A coldness swept through Wyatt. The Skull had kept Tinsley in a dark place, a room where three skulls had stared back at her from ropes strung from the ceiling.
Skulls that clacked together and tinkled like wind chimes made of bones.
CHAPTER FOUR
Carrie Ann Jensen hurried along Savannah’s River Street, her pulse hammering. Why wouldn’t her sister talk to her?
Sure, she’d let Tinsley down after the attack. She hadn’t said or done the right things, but she hadn’t known how to handle seeing her sister so traumatized. Still, she’d tried and tried to make amends, but Tinsley didn’t want anything to do with her.
Desperation clawed at her just like it had those first few weeks her sister was missing. Then she hadn’t known where Tinsley was or whether she’d ever come back.
She’d prayed and worried and bugged the police to keep looking for her until one of the damn cops had warned her not to call him again, had told her she was acting like a psycho.
She was not a psycho.
Granted, she had problems with anxiety and impulse control. Sometimes she was as down as a dog, and other times so jittery she thought she was coming out of her skin. Those days she went shopping. She’d become obsessed with buying things online and had ended up with boxes of unopened items that she had no idea why she’d ordered.
Her insomnia had gotten so bad that she went days without sleeping, and then she couldn’t eat because her stomach was wrecked. She’d hit the bottle to help calm her down and knock her out. But then she’d have the hangover from hell, and when the alcohol mixed with her antidepressants, sometimes she blacked out.
Twice she’d woken up in a cheap hotel with some loser she didn’t know and would never have slept with if she hadn’t been blinded by alcohol.
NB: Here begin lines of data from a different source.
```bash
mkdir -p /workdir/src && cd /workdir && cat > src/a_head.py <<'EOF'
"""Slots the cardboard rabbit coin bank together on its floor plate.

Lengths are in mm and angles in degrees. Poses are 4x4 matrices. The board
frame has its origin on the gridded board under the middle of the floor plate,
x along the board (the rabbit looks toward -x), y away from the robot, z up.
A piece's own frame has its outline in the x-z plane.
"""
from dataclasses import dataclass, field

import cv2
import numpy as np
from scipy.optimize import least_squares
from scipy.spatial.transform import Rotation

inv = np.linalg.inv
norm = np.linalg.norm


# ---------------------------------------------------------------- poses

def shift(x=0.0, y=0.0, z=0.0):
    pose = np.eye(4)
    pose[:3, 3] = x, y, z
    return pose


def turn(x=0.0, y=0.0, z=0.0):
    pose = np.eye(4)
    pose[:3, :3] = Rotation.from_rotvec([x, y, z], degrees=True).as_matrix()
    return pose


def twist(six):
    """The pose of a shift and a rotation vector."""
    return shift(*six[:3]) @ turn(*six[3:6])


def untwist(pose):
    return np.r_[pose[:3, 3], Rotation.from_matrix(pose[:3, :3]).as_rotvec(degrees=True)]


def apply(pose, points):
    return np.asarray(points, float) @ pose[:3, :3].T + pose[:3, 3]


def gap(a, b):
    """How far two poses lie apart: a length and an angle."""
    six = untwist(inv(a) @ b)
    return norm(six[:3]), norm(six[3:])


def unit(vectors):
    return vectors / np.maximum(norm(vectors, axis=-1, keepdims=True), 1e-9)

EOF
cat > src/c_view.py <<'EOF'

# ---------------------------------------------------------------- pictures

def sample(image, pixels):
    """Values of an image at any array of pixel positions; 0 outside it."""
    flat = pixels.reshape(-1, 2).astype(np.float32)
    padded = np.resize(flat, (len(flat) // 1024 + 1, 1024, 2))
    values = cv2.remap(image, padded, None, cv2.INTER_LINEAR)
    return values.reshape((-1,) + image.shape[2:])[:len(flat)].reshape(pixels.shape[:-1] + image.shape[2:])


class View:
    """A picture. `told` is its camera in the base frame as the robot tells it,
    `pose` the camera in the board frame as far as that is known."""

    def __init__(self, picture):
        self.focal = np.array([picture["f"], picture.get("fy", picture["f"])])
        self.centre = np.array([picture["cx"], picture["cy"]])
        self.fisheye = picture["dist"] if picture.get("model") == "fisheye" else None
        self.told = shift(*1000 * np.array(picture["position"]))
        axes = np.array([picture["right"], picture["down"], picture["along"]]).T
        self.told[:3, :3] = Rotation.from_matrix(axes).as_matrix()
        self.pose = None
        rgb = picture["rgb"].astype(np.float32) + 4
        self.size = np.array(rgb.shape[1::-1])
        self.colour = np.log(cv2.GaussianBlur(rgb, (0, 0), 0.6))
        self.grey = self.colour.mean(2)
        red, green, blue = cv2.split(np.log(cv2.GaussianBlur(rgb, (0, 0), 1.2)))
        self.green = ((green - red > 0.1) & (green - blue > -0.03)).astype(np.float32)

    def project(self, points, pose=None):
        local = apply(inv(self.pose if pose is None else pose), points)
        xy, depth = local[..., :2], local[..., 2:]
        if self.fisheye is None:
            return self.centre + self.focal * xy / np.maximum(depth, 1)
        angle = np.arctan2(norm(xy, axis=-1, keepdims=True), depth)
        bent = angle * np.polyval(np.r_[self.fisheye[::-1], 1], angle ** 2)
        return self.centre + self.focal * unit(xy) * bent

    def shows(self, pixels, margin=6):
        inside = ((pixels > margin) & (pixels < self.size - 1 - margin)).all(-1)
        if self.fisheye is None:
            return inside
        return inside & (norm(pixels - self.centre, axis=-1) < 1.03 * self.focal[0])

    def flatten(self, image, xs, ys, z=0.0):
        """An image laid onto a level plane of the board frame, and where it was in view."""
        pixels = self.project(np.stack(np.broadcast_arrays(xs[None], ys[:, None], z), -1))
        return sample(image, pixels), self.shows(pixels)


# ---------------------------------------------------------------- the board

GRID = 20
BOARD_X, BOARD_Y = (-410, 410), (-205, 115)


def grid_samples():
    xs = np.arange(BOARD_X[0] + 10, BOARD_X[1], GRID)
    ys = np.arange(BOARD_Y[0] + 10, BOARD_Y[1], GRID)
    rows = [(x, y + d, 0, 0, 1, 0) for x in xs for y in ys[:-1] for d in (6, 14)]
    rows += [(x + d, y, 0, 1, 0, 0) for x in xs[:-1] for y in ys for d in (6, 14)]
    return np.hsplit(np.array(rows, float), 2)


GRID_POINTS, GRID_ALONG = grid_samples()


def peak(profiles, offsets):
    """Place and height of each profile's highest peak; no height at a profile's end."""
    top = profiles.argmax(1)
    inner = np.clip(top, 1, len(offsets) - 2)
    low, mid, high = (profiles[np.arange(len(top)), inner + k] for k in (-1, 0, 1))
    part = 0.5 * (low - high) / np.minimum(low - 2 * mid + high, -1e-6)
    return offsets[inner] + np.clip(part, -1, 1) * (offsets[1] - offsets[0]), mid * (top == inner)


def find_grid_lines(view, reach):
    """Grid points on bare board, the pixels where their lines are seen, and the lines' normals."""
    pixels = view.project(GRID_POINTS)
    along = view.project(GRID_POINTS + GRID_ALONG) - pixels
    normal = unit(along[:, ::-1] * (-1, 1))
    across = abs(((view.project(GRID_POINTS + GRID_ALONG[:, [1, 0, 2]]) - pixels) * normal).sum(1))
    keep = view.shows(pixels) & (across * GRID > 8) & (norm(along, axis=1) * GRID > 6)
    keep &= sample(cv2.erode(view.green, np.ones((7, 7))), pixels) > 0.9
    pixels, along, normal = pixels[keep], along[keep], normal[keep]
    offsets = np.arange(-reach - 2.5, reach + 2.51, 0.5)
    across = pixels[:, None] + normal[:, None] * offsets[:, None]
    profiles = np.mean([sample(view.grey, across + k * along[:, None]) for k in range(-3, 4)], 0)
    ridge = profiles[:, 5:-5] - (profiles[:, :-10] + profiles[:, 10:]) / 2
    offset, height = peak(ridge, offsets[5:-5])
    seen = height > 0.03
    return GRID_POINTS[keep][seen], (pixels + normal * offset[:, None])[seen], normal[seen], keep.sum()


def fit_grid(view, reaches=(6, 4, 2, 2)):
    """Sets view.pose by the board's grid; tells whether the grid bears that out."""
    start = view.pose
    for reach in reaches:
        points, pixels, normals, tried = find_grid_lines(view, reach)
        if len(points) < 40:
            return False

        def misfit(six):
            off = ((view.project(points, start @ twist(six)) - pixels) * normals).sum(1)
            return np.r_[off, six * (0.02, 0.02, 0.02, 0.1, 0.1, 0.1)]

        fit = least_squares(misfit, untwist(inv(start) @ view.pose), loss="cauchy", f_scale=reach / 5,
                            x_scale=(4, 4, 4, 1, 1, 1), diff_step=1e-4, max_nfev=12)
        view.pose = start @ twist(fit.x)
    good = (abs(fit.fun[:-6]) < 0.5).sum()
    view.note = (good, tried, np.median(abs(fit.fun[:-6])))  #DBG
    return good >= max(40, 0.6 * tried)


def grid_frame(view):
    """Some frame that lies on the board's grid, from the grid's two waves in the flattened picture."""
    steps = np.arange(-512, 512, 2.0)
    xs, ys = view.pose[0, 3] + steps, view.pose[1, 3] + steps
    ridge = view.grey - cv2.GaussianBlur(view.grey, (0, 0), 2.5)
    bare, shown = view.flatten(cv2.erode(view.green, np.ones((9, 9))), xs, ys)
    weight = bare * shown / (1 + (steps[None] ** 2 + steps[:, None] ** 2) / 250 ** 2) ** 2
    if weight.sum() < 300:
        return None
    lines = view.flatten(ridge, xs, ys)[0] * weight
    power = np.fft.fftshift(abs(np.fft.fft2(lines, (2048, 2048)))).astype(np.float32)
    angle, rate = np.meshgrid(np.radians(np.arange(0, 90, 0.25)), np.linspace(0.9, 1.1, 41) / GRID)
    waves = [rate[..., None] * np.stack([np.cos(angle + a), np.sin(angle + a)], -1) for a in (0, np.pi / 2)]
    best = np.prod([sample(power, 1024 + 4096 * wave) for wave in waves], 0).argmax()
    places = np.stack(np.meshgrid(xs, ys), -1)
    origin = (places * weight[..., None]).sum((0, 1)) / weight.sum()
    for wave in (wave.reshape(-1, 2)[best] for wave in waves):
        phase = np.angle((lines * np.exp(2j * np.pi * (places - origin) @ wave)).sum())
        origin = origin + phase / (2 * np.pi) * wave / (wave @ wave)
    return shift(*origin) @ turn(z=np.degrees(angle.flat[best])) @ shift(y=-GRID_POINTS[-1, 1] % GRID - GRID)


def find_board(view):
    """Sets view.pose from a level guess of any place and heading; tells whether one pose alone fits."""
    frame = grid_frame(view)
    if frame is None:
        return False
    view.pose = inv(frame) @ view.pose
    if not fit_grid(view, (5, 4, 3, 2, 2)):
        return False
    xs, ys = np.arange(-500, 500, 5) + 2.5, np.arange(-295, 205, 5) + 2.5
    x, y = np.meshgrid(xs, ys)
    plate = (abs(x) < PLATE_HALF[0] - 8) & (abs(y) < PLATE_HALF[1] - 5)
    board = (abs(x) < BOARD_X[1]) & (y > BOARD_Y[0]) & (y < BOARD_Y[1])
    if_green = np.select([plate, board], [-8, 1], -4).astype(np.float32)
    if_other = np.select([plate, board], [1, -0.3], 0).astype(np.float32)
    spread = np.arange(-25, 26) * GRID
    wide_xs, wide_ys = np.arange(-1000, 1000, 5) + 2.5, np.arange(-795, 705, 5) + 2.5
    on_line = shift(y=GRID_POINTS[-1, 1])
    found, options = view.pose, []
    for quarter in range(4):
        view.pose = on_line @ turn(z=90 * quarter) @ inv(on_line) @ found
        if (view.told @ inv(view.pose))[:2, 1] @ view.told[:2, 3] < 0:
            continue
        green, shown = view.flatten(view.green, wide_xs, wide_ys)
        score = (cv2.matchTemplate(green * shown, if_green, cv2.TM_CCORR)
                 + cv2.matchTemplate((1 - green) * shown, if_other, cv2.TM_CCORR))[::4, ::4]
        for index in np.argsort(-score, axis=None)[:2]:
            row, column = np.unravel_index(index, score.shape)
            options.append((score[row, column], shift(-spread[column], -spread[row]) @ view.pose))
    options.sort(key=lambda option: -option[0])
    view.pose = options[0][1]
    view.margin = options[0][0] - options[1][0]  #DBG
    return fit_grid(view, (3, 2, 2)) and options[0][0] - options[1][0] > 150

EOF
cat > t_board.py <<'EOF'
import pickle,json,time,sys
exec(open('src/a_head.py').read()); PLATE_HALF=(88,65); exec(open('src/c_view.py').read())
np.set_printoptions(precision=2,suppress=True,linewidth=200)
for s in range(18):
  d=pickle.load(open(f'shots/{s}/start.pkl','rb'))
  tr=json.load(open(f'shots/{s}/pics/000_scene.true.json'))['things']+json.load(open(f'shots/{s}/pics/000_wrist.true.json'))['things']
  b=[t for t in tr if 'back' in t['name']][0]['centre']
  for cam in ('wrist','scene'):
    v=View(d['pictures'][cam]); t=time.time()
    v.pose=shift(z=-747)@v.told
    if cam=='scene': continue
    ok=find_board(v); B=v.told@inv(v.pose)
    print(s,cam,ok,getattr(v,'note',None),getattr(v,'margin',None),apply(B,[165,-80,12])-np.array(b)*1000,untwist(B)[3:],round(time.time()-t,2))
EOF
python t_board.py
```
That had scared the bejesus out of her. The last time, the fuckwad had gotten rough with her. She’d fought him off and ended up with a black eye and a busted rib, but the bastard hadn’t gotten what he wanted.
For the first time, she’d really understood what it must have been like for Tinsley to have a man force himself on her.
That’s when she’d decided to call Tinsley. She wanted to tell Tinsley she understood now. Besides, when she started coming unraveled, her sister always grounded her.
But how could she make amends when Tinsley wouldn’t even speak to her?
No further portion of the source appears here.